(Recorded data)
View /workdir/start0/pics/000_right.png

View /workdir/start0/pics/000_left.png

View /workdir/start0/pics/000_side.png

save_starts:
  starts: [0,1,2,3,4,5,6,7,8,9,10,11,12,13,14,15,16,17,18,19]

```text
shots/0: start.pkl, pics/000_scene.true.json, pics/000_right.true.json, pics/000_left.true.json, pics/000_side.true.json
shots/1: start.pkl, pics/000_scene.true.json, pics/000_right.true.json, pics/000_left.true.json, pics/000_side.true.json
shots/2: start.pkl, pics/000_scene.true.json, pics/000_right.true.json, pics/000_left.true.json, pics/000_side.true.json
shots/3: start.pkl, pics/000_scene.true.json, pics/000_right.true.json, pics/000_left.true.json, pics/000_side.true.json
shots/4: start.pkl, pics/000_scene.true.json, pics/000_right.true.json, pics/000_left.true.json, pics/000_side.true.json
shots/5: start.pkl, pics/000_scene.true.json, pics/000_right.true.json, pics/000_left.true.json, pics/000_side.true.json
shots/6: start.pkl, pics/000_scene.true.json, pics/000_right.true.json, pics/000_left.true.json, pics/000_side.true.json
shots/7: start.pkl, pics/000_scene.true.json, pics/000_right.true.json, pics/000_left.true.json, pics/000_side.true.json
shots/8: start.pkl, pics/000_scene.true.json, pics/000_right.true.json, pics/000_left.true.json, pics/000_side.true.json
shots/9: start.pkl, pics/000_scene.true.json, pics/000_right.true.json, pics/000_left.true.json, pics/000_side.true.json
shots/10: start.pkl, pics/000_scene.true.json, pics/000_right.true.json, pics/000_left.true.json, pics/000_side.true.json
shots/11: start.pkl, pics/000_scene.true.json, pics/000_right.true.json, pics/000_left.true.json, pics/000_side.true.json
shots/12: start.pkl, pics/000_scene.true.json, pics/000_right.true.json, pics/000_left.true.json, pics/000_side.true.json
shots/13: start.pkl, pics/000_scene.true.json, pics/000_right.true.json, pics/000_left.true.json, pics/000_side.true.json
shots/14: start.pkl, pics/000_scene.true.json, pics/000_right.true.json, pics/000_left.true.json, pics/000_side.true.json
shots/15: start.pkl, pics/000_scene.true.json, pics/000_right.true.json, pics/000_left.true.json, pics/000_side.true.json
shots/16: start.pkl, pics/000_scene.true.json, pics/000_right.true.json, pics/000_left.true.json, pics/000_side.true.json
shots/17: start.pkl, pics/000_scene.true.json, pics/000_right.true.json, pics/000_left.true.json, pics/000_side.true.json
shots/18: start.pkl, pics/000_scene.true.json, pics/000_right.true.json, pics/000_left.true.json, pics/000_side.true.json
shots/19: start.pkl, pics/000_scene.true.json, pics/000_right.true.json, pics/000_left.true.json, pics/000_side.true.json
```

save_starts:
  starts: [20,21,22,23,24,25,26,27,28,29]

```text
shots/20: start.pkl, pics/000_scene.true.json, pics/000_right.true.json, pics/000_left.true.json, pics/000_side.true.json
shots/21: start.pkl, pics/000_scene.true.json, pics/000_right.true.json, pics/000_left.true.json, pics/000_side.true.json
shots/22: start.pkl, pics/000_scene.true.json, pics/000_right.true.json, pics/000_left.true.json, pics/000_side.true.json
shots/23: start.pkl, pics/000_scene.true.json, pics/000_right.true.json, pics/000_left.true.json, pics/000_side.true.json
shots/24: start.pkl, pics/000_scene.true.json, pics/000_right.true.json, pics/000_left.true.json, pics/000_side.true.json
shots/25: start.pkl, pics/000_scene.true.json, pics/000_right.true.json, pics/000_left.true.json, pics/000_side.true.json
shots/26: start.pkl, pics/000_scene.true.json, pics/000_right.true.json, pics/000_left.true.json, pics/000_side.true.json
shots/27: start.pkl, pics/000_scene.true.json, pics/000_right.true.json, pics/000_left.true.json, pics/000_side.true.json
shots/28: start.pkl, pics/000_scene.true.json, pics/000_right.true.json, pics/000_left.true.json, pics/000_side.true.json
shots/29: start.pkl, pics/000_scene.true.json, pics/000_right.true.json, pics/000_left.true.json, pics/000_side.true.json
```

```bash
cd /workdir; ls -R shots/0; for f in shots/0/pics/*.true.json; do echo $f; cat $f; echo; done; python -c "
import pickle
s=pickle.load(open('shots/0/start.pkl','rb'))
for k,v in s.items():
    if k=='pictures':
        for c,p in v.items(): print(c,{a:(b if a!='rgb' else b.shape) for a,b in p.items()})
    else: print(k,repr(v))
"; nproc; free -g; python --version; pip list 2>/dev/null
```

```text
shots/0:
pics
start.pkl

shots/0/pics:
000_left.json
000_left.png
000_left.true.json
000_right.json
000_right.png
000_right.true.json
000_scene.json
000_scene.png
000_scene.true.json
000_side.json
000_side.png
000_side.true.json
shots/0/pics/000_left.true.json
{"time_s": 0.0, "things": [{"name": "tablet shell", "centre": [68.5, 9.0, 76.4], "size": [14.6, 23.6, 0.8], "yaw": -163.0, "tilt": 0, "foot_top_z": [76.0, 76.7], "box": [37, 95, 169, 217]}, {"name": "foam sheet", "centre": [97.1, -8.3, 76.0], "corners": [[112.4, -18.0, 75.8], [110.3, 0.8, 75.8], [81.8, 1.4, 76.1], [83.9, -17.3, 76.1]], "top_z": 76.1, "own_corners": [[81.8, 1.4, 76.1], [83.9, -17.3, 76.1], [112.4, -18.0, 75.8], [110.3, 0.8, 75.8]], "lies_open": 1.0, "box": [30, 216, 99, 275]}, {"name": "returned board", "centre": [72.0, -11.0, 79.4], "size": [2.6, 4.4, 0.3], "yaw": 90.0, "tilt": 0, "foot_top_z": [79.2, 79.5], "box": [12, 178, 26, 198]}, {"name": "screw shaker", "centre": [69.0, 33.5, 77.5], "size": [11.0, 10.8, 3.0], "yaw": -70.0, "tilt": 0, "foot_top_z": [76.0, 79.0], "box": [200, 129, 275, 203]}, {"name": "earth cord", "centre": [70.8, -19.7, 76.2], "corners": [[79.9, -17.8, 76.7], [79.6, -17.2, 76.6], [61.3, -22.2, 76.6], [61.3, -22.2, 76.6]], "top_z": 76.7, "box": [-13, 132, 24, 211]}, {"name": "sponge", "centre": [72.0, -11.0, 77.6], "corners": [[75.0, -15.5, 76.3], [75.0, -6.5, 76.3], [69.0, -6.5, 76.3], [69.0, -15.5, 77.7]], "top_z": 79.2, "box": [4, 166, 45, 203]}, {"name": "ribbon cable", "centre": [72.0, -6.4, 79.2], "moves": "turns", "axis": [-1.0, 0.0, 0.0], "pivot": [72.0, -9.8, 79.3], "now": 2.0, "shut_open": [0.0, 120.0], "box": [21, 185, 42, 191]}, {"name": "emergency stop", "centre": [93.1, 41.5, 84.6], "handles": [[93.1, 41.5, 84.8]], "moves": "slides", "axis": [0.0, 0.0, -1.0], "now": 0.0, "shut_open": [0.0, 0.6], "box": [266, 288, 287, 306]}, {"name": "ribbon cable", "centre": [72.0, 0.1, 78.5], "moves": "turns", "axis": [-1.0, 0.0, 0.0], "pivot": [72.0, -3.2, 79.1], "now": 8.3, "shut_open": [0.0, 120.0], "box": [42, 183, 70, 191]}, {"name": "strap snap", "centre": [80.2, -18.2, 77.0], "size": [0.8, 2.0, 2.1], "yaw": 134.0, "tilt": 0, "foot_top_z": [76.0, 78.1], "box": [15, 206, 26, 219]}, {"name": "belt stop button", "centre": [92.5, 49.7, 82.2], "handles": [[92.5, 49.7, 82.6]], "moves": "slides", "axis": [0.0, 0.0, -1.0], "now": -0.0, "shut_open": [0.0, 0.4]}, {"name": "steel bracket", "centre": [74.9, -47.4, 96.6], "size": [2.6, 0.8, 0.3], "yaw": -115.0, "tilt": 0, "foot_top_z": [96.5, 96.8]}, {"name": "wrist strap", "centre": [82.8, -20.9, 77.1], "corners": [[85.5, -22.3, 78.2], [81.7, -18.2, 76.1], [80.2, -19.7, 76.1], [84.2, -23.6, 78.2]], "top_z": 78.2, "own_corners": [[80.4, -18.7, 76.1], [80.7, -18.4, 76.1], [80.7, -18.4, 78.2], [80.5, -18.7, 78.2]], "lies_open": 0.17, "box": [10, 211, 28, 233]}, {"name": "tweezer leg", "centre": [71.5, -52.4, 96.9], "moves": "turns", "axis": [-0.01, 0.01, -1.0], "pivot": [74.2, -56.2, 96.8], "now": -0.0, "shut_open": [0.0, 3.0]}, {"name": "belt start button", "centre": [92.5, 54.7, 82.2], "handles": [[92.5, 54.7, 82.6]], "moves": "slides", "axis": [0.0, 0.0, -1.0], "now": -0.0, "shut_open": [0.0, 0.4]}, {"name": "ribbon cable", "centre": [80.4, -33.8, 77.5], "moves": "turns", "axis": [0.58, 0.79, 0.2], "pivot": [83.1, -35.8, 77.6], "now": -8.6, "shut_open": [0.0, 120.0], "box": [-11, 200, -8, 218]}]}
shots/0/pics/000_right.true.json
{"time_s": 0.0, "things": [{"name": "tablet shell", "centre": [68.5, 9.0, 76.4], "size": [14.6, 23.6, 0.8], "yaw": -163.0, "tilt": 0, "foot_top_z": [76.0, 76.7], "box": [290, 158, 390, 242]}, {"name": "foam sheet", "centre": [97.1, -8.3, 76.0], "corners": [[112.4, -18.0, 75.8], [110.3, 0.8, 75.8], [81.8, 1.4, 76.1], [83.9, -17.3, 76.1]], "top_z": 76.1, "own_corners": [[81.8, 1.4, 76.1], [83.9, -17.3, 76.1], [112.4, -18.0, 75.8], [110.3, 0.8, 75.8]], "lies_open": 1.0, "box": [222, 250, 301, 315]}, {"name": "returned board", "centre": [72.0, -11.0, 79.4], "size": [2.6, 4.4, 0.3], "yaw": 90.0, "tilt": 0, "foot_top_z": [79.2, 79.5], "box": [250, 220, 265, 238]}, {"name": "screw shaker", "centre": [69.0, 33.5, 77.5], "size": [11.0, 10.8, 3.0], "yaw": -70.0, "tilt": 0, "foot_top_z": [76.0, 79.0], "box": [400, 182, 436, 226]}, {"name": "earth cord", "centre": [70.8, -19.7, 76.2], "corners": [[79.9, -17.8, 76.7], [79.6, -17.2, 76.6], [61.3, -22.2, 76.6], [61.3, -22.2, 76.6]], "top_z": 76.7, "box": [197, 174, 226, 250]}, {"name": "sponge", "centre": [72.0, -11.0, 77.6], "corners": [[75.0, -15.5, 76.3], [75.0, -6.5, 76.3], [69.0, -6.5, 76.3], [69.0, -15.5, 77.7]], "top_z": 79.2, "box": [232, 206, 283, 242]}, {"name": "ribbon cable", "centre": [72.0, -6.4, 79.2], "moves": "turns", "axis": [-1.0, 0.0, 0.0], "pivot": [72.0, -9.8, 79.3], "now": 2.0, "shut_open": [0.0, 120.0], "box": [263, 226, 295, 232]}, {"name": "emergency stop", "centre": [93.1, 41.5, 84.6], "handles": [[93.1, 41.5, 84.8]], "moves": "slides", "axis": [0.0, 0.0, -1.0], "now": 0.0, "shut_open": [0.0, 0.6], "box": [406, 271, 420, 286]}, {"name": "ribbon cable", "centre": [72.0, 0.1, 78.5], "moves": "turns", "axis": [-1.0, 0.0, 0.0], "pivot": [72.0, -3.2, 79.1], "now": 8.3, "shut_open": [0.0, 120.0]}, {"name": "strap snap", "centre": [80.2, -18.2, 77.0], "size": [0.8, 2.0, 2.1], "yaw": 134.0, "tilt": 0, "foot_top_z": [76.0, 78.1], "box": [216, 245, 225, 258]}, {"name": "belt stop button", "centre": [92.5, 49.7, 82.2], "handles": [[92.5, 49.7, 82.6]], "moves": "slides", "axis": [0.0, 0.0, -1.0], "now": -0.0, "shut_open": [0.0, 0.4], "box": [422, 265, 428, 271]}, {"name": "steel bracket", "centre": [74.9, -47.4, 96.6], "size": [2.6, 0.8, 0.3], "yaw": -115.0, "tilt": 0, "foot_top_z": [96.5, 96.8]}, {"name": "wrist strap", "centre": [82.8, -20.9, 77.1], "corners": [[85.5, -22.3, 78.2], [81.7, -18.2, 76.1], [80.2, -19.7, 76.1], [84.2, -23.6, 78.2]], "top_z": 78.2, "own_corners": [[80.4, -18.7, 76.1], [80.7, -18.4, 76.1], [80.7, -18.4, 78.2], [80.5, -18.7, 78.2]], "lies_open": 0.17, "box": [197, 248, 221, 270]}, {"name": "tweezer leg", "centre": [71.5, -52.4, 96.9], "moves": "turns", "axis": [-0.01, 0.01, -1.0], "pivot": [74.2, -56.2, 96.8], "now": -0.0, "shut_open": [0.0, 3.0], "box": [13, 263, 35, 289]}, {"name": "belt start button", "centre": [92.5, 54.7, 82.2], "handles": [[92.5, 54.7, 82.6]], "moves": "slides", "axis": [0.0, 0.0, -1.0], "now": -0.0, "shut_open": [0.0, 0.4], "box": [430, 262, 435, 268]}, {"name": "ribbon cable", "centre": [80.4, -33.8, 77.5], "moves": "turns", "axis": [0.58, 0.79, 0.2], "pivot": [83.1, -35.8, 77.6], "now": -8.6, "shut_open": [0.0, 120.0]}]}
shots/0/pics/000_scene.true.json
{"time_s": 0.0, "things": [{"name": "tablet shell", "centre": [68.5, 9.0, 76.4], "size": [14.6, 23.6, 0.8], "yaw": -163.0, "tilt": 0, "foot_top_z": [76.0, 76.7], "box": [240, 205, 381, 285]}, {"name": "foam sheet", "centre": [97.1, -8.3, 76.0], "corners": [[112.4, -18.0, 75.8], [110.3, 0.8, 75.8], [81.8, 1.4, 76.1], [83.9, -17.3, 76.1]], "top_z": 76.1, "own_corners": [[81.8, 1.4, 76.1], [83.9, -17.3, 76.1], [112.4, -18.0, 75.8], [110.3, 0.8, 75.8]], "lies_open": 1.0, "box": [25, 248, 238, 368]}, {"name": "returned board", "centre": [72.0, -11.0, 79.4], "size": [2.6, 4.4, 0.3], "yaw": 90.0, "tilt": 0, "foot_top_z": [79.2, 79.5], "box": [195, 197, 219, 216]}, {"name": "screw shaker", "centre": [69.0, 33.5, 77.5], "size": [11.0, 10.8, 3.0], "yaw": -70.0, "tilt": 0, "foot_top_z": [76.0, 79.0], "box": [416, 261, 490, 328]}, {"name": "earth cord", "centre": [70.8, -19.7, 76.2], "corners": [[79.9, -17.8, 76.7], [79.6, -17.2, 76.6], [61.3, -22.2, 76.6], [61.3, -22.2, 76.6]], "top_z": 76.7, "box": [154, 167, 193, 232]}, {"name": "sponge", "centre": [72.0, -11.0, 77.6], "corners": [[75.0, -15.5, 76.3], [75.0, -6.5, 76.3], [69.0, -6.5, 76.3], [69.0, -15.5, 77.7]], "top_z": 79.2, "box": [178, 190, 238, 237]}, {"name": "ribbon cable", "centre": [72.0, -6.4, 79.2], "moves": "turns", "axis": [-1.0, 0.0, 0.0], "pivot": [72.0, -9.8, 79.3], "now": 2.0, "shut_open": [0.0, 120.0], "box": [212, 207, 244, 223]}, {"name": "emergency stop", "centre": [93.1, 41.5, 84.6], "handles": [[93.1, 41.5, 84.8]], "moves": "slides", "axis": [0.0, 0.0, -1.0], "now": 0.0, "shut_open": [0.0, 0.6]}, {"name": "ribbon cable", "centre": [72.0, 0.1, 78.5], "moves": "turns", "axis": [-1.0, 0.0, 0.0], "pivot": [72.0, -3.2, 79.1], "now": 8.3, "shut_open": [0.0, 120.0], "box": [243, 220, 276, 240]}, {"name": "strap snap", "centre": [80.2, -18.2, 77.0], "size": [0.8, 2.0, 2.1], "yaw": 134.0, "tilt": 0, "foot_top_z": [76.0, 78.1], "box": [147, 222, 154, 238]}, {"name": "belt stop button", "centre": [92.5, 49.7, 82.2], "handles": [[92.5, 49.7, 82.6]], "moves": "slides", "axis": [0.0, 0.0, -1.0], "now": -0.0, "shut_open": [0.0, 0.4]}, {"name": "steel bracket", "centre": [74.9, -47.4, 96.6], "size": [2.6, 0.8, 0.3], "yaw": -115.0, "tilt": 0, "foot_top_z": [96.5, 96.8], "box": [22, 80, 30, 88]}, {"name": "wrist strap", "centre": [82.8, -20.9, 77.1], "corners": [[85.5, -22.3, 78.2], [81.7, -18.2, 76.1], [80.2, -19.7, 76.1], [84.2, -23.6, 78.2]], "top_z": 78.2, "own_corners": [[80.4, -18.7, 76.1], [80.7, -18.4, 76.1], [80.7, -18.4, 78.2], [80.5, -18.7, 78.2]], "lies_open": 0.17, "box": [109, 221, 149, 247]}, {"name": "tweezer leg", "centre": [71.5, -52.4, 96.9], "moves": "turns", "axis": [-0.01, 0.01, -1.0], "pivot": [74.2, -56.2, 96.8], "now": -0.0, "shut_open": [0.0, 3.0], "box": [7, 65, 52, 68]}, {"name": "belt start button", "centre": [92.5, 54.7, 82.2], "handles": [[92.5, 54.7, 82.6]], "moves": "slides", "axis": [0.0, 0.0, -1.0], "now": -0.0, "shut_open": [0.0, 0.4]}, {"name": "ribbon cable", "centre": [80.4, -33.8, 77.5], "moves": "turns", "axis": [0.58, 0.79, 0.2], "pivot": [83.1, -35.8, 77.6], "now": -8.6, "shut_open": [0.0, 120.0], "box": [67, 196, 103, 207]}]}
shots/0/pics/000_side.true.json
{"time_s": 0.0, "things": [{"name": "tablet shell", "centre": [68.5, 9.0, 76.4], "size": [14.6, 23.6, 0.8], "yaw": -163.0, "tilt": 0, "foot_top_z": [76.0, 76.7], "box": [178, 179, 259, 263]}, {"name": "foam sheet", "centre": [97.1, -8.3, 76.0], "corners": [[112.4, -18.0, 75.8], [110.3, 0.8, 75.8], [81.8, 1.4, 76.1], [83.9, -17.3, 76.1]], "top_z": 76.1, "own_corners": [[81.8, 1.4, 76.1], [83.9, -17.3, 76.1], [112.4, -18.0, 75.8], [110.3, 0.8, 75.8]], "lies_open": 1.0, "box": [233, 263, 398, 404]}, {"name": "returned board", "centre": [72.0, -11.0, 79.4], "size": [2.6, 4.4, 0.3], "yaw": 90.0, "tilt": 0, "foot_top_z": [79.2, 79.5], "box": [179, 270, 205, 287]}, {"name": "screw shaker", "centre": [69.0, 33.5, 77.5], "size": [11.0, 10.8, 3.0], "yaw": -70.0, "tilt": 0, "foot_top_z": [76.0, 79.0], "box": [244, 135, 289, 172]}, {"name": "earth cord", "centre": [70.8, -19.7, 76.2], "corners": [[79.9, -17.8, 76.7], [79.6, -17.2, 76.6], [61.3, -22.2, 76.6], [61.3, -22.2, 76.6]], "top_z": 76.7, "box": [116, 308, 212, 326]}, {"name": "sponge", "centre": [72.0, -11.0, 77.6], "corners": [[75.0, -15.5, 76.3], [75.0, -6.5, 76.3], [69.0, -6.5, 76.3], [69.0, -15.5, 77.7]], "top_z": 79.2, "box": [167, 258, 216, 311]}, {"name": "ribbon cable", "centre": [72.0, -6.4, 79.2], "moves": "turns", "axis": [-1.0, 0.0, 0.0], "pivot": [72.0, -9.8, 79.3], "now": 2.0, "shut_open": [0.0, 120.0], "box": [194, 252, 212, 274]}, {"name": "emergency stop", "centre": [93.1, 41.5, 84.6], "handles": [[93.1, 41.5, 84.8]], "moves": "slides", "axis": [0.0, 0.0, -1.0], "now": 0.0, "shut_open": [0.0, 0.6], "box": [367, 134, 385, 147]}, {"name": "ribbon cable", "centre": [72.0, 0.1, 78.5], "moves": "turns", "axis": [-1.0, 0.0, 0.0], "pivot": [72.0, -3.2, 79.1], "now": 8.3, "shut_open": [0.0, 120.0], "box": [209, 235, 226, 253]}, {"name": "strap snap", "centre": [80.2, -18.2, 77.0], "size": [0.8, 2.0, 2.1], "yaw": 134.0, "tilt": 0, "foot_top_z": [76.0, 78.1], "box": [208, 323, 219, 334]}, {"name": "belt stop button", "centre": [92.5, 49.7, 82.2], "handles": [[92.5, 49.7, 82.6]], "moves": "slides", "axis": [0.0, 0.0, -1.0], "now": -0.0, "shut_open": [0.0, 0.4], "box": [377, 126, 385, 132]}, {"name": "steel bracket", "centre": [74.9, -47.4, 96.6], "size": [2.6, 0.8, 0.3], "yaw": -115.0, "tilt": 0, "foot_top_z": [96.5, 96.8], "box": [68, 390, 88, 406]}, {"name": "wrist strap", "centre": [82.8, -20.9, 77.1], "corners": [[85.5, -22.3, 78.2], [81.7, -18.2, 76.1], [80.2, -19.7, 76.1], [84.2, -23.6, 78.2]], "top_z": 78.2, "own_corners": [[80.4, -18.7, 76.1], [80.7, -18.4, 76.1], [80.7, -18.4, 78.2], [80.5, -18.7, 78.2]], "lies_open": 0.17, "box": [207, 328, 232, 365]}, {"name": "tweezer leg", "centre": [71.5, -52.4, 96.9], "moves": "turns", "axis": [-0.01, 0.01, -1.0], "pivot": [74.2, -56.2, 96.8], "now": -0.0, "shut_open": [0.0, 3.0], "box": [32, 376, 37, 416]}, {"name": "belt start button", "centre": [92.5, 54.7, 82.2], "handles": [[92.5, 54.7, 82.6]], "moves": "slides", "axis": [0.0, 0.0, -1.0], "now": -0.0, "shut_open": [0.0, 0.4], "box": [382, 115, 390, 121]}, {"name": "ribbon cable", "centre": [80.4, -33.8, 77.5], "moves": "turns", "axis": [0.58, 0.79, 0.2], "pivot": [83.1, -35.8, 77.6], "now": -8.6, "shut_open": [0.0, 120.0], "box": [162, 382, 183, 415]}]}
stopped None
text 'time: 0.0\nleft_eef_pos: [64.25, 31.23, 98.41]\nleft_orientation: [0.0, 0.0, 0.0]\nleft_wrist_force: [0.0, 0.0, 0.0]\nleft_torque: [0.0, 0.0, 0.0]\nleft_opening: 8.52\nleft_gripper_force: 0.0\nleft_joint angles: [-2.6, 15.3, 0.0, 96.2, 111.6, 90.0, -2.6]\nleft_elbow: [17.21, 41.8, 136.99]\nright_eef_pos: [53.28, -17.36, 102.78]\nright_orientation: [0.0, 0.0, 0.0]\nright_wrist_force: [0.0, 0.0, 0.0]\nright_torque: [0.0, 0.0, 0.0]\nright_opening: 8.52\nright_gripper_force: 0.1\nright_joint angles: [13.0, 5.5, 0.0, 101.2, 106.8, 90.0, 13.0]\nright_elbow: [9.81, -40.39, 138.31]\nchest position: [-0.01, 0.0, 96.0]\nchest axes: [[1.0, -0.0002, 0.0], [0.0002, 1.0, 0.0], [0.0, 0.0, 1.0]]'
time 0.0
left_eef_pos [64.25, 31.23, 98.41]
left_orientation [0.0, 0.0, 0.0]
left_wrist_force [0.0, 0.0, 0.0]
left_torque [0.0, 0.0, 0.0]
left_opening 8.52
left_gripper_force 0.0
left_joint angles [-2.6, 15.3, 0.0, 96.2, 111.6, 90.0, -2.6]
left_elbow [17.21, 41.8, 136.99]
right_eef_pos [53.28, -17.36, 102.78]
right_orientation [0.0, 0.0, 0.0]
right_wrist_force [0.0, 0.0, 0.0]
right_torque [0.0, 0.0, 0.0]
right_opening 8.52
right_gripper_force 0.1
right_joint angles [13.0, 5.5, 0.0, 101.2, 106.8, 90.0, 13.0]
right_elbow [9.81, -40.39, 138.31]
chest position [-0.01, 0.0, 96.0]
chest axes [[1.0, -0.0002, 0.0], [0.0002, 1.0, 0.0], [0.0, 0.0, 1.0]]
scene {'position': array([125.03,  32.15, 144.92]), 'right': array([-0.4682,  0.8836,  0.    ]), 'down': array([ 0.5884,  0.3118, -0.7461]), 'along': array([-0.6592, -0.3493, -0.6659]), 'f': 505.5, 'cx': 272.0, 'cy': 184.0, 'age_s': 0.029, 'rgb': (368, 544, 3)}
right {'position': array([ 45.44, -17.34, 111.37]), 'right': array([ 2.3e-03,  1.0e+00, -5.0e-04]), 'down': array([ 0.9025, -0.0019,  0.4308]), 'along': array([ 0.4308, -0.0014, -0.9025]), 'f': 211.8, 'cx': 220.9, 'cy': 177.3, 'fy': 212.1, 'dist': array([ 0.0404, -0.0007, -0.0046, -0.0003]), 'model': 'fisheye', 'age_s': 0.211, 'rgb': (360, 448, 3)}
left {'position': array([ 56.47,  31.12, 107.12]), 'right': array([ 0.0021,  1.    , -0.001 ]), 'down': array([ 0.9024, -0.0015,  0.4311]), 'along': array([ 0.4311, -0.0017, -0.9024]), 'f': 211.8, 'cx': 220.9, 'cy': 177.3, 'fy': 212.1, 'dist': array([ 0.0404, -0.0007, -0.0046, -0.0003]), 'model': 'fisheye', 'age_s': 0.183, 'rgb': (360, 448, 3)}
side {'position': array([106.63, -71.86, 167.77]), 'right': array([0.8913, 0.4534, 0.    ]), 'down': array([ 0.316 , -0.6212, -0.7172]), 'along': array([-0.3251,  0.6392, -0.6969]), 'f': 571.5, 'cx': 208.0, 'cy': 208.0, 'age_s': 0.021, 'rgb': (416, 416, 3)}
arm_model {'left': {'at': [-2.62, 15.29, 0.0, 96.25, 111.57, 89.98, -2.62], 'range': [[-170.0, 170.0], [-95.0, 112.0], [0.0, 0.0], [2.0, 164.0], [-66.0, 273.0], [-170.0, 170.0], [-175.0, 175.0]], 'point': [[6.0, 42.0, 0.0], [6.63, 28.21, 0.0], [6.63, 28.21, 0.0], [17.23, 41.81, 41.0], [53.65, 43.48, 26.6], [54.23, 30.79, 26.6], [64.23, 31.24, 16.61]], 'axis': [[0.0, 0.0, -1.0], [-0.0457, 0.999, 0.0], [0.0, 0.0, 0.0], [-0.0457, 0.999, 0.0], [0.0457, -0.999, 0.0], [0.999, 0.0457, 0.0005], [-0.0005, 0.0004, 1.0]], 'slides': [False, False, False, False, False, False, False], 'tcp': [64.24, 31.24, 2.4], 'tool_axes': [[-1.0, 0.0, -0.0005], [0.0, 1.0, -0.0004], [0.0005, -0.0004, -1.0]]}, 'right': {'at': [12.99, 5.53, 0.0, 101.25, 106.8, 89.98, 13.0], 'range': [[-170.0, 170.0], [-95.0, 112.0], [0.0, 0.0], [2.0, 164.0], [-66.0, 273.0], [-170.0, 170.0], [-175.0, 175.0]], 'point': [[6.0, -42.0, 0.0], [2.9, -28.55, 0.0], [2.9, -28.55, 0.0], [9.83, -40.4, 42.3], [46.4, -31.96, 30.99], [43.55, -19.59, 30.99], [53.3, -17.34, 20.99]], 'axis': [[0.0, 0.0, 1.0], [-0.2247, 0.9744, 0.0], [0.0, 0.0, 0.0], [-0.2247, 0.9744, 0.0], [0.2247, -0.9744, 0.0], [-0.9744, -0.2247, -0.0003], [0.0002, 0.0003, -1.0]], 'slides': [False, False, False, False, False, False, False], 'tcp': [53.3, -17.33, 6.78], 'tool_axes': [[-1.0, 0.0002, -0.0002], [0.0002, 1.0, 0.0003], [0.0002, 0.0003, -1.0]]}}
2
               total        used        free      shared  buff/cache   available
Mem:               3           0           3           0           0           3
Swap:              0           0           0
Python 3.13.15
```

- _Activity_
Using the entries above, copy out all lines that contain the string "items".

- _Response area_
for k,v in s.items():
        for c,p in v.items(): print(c,{a:(b if a!='rgb' else b.shape) for a,b in p.items()})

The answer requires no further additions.